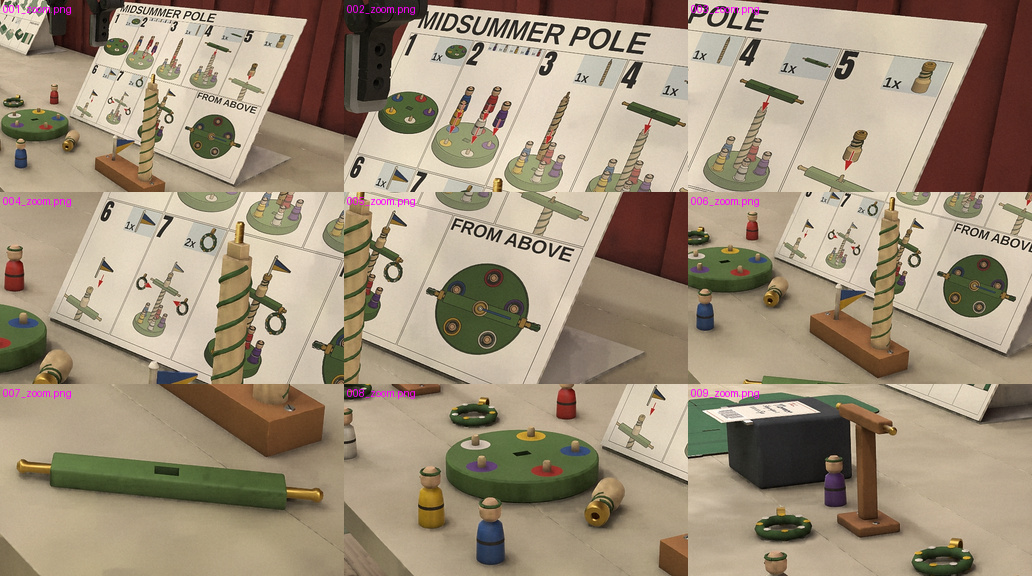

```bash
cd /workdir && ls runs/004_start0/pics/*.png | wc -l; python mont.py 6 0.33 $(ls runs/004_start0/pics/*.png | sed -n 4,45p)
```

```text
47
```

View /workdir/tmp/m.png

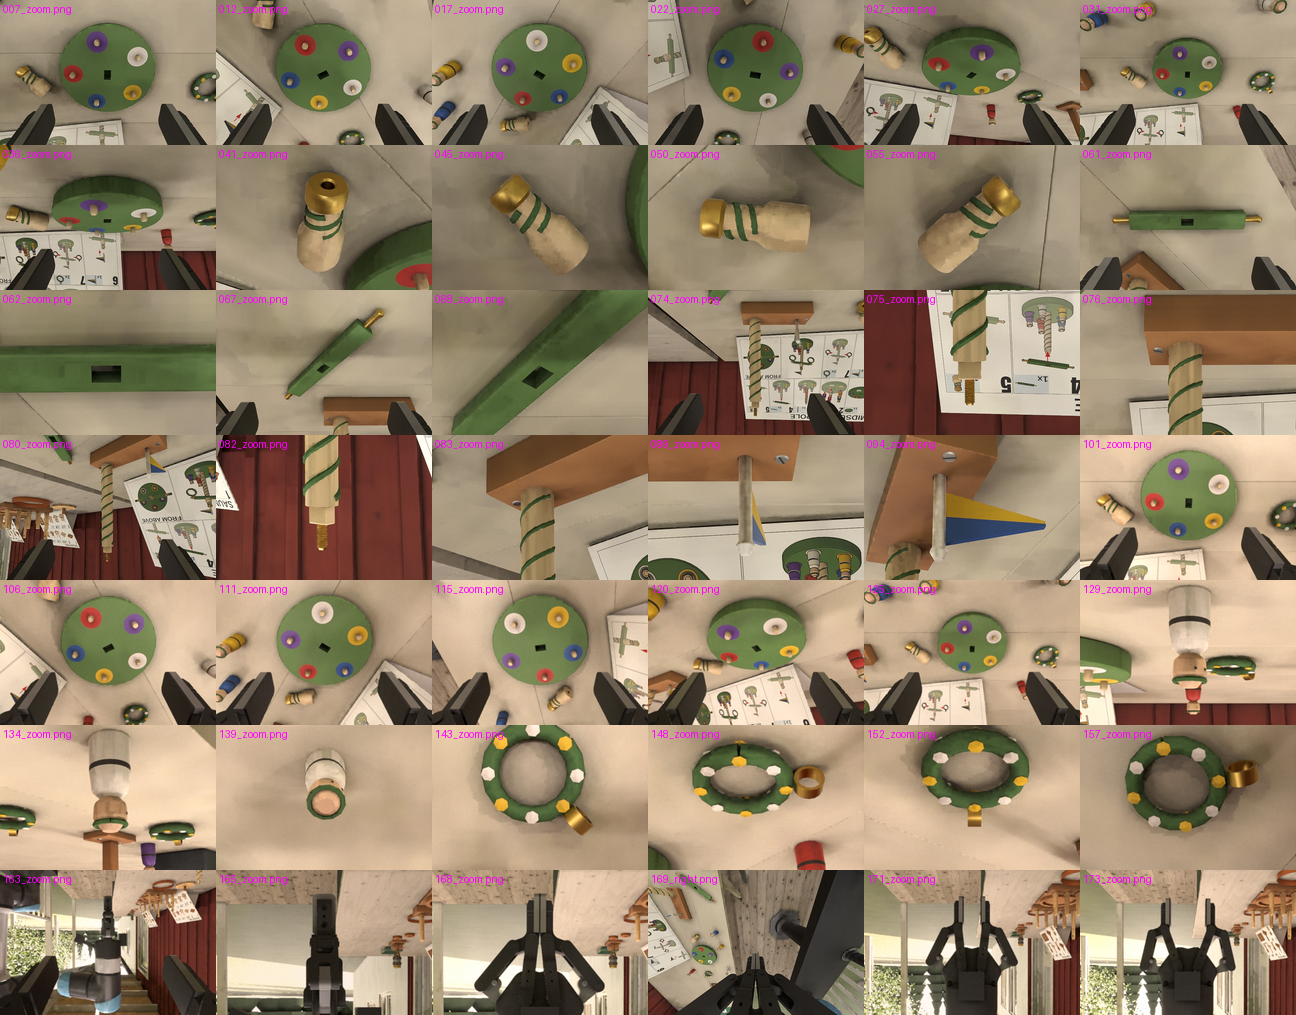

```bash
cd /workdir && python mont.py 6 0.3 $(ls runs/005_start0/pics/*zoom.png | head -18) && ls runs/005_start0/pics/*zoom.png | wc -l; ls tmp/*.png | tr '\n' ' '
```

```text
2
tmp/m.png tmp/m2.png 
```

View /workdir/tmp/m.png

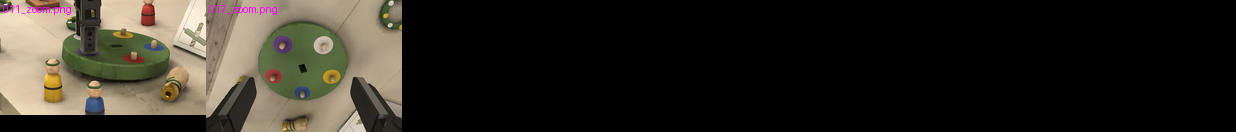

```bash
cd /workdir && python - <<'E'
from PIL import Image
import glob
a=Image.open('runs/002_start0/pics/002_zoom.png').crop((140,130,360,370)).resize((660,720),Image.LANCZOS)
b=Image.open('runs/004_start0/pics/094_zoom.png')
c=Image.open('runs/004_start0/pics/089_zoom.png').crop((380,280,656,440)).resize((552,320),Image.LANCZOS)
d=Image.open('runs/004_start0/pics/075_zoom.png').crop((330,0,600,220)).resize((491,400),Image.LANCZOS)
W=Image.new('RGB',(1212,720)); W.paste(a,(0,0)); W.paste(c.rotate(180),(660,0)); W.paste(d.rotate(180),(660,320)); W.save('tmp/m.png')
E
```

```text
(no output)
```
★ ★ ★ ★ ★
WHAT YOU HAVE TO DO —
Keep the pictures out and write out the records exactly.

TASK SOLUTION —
```bash
cd /workdir && ls runs/004_start0/pics/*.png | wc -l; python mont.py 6 0.33 $(ls runs/004_start0/pics/*.png | sed -n 4,45p)
```

```text
47
```

View /workdir/tmp/m.png


```bash
cd /workdir && python mont.py 6 0.3 $(ls runs/005_start0/pics/*zoom.png | head -18) && ls runs/005_start0/pics/*zoom.png | wc -l; ls tmp/*.png | tr '\n' ' '
```

```text
2
tmp/m.png tmp/m2.png 
```

View /workdir/tmp/m.png


```bash
cd /workdir && python - <<'E'
from PIL import Image
import glob
a=Image.open('runs/002_start0/pics/002_zoom.png').crop((140,130,360,370)).resize((660,720),Image.LANCZOS)
b=Image.open('runs/004_start0/pics/094_zoom.png')
c=Image.open('runs/004_start0/pics/089_zoom.png').crop((380,280,656,440)).resize((552,320),Image.LANCZOS)
d=Image.open('runs/004_start0/pics/075_zoom.png').crop((330,0,600,220)).resize((491,400),Image.LANCZOS)
W=Image.new('RGB',(1212,720)); W.paste(a,(0,0)); W.paste(c.rotate(180),(660,0)); W.paste(d.rotate(180),(660,320)); W.save('tmp/m.png')
E
```

```text
(no output)
```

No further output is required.